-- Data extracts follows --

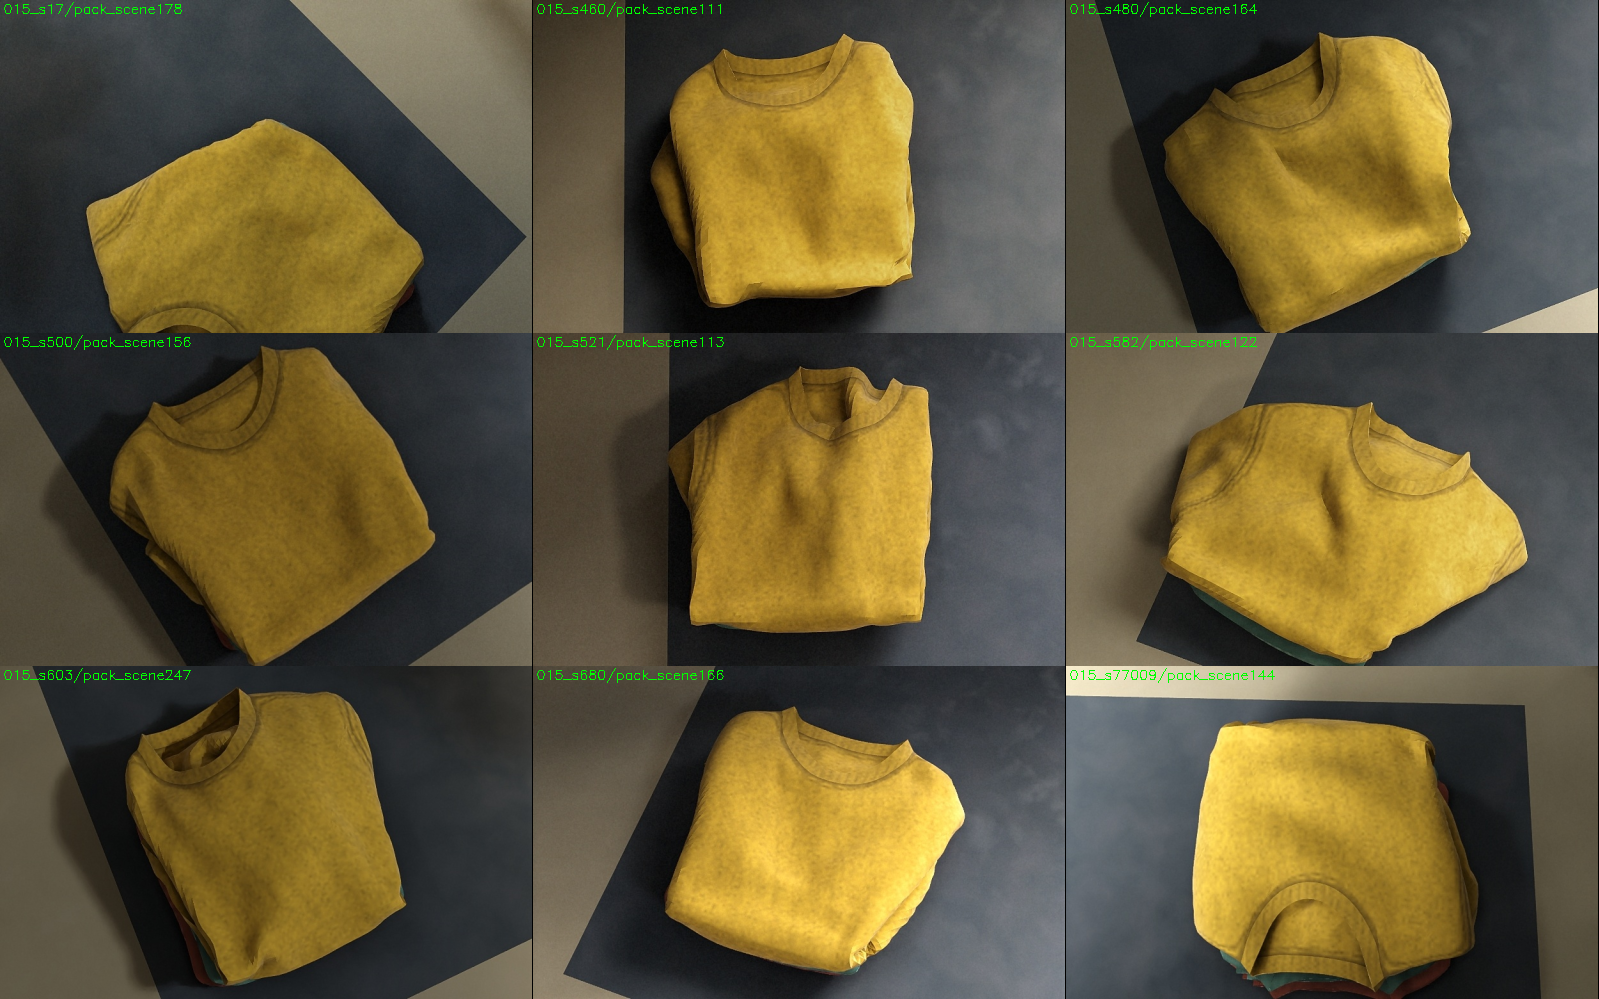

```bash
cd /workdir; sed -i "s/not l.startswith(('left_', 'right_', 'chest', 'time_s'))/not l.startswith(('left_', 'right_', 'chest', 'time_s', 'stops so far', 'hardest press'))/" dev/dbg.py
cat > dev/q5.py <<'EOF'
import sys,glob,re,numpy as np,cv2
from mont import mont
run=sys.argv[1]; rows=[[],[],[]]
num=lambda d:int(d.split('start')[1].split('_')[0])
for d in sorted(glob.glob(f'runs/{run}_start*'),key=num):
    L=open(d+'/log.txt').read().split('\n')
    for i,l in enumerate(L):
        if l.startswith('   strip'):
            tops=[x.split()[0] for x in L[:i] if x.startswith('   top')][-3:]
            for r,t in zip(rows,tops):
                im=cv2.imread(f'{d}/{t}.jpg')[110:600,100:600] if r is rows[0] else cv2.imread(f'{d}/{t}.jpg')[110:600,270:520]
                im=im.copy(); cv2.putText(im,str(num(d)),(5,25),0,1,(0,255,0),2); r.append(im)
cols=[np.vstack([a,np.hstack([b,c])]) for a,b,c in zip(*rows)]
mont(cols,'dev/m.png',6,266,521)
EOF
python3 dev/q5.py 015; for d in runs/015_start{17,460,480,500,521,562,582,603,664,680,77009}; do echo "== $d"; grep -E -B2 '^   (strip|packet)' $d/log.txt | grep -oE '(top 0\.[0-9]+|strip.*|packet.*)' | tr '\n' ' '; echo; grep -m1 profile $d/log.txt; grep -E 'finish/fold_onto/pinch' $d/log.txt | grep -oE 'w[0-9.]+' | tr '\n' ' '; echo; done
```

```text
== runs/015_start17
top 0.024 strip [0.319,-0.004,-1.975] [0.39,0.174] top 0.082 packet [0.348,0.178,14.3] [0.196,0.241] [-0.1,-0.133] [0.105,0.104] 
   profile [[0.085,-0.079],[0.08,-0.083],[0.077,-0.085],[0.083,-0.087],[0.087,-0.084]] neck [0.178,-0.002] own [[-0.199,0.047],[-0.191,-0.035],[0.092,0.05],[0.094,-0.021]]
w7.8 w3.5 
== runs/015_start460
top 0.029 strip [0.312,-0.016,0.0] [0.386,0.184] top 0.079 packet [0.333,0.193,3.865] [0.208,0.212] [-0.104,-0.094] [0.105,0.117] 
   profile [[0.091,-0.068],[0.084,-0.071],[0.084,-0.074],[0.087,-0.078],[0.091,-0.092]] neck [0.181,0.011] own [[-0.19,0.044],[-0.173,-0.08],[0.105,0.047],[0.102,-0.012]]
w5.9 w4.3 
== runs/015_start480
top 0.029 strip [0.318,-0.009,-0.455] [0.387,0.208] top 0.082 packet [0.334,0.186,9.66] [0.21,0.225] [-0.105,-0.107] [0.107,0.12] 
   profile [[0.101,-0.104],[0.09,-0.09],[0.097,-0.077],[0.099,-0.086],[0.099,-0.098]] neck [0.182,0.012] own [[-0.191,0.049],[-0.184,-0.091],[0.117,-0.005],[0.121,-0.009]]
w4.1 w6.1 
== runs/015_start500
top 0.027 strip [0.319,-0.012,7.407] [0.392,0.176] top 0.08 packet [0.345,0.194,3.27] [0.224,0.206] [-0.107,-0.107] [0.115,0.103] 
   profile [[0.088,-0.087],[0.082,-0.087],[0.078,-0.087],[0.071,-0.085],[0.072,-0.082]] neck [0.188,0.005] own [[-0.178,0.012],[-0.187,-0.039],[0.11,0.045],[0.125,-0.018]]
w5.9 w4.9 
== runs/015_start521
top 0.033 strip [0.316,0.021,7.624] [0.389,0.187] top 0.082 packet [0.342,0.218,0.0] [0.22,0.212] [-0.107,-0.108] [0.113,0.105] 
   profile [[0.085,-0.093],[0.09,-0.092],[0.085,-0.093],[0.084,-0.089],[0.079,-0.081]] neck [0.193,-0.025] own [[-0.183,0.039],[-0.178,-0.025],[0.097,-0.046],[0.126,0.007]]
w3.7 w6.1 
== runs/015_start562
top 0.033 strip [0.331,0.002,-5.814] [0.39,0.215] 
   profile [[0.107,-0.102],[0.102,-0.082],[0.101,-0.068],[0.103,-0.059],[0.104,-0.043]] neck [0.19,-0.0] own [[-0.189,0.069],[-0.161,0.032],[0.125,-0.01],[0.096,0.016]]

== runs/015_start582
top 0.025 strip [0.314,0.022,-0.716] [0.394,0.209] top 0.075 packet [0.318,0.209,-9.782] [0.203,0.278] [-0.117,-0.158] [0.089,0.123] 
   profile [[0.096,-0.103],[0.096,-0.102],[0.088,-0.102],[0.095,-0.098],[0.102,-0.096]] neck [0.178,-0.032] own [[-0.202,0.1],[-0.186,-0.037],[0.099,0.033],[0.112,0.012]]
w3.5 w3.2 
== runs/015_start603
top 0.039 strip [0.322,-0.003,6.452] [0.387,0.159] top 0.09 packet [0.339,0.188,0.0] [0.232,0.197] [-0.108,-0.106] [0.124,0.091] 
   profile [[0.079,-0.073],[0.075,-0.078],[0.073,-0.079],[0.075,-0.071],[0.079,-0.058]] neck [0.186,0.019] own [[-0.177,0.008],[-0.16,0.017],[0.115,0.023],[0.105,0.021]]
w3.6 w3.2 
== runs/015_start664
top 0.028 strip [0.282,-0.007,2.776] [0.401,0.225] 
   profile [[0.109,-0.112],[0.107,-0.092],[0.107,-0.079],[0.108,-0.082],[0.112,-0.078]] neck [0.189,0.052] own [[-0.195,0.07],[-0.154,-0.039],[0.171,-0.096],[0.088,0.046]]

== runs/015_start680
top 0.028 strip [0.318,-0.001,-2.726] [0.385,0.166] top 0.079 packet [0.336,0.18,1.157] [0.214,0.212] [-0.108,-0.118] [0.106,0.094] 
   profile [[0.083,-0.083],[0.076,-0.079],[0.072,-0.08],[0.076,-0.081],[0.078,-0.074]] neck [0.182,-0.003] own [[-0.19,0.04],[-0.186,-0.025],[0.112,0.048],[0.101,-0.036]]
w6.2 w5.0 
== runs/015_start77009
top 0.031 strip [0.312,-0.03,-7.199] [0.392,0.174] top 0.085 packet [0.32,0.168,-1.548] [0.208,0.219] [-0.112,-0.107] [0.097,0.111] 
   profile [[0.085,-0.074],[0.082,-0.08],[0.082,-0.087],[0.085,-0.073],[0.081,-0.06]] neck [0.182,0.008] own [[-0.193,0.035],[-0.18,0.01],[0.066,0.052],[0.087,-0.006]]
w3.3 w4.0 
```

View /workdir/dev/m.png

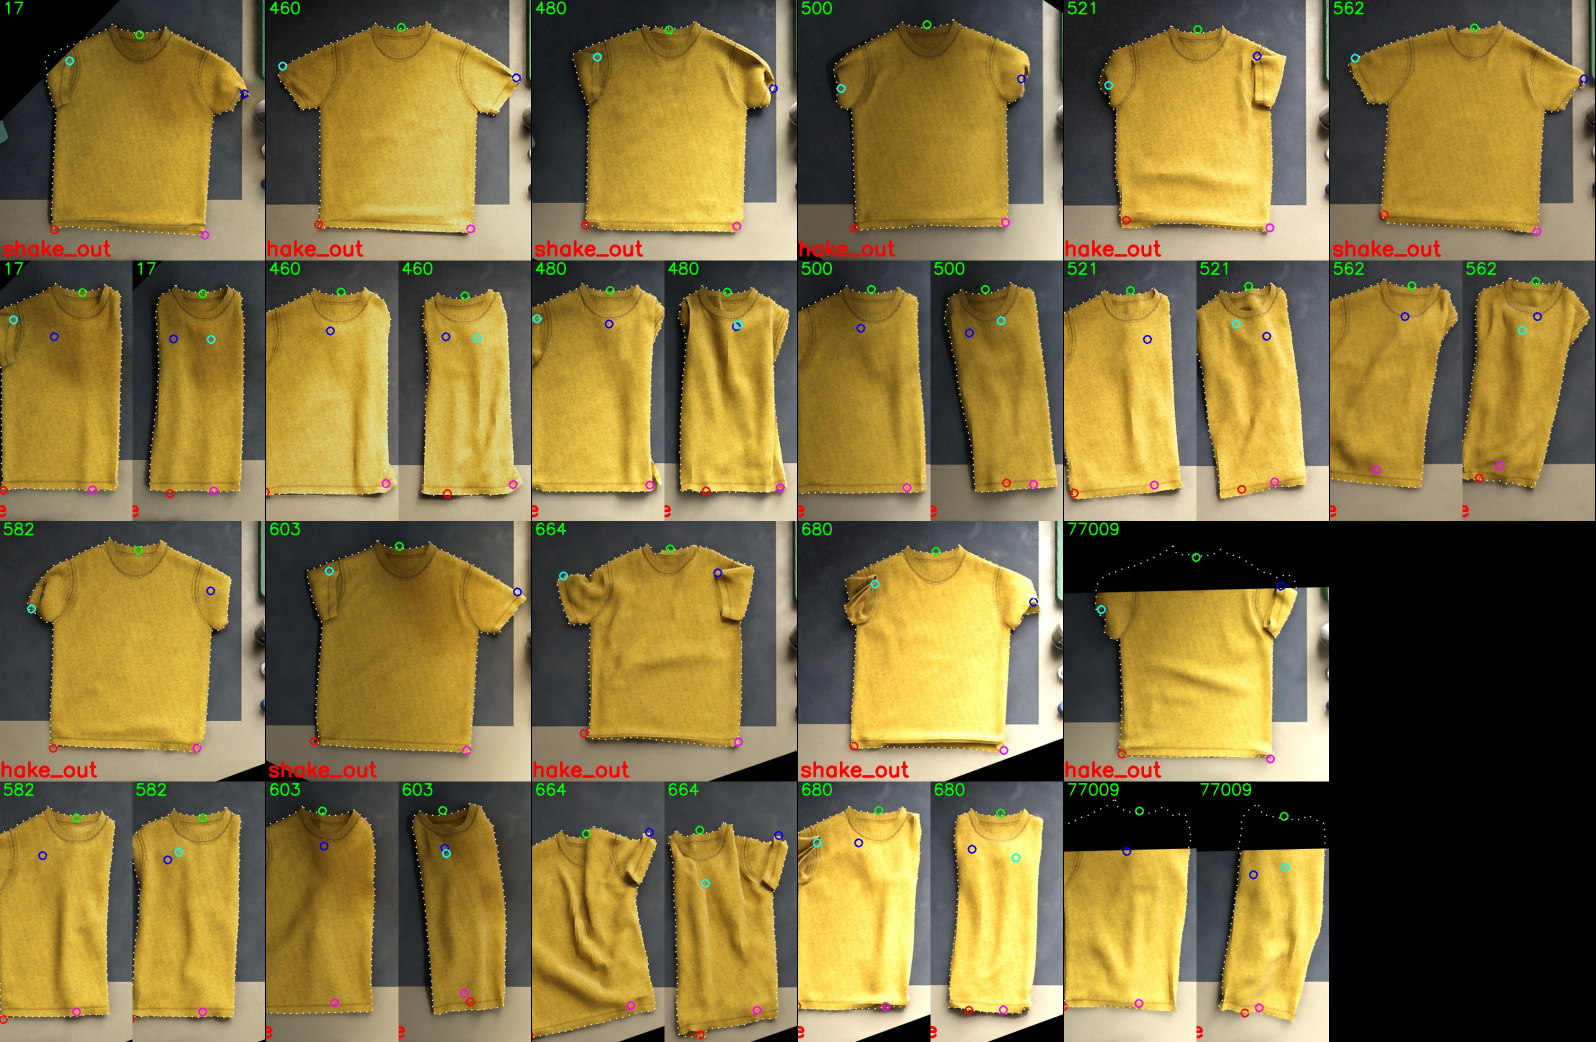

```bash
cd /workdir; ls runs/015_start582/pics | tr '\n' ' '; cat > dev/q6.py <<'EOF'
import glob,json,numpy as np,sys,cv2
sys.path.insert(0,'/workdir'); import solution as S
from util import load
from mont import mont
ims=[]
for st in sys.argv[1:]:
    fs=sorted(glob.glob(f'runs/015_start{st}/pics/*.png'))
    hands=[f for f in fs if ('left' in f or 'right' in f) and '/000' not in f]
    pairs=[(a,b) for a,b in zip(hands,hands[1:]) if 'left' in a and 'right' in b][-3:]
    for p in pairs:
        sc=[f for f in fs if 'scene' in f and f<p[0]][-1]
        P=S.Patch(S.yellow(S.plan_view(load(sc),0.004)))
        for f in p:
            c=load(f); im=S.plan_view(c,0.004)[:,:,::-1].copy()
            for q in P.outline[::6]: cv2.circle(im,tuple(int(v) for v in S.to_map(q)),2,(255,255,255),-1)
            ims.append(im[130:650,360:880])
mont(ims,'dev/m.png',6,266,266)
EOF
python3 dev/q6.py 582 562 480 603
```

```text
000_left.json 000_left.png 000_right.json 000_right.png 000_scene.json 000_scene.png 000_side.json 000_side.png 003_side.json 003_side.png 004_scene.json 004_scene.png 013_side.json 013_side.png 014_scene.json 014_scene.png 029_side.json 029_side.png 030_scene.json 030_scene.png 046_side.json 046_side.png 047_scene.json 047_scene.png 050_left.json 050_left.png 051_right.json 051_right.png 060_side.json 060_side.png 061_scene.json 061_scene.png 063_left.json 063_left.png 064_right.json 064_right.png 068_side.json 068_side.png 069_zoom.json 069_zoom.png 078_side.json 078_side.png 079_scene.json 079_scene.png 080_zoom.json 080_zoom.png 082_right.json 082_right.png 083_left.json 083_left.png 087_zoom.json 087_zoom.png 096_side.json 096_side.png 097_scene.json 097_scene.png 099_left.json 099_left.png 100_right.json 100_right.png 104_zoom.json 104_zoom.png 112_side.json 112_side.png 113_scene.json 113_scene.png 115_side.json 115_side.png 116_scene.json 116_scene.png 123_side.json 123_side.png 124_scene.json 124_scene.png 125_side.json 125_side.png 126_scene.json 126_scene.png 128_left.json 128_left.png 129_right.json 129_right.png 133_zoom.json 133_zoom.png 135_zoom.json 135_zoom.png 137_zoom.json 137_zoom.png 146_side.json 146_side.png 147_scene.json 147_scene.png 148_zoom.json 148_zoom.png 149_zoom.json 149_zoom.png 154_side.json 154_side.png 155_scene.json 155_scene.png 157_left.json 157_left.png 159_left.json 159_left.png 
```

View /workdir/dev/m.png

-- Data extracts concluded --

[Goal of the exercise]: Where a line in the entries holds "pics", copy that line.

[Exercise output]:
cd /workdir; ls runs/015_start582/pics | tr '\n' ' '; cat > dev/q6.py <<'EOF'
    fs=sorted(glob.glob(f'runs/015_start{st}/pics/*.png'))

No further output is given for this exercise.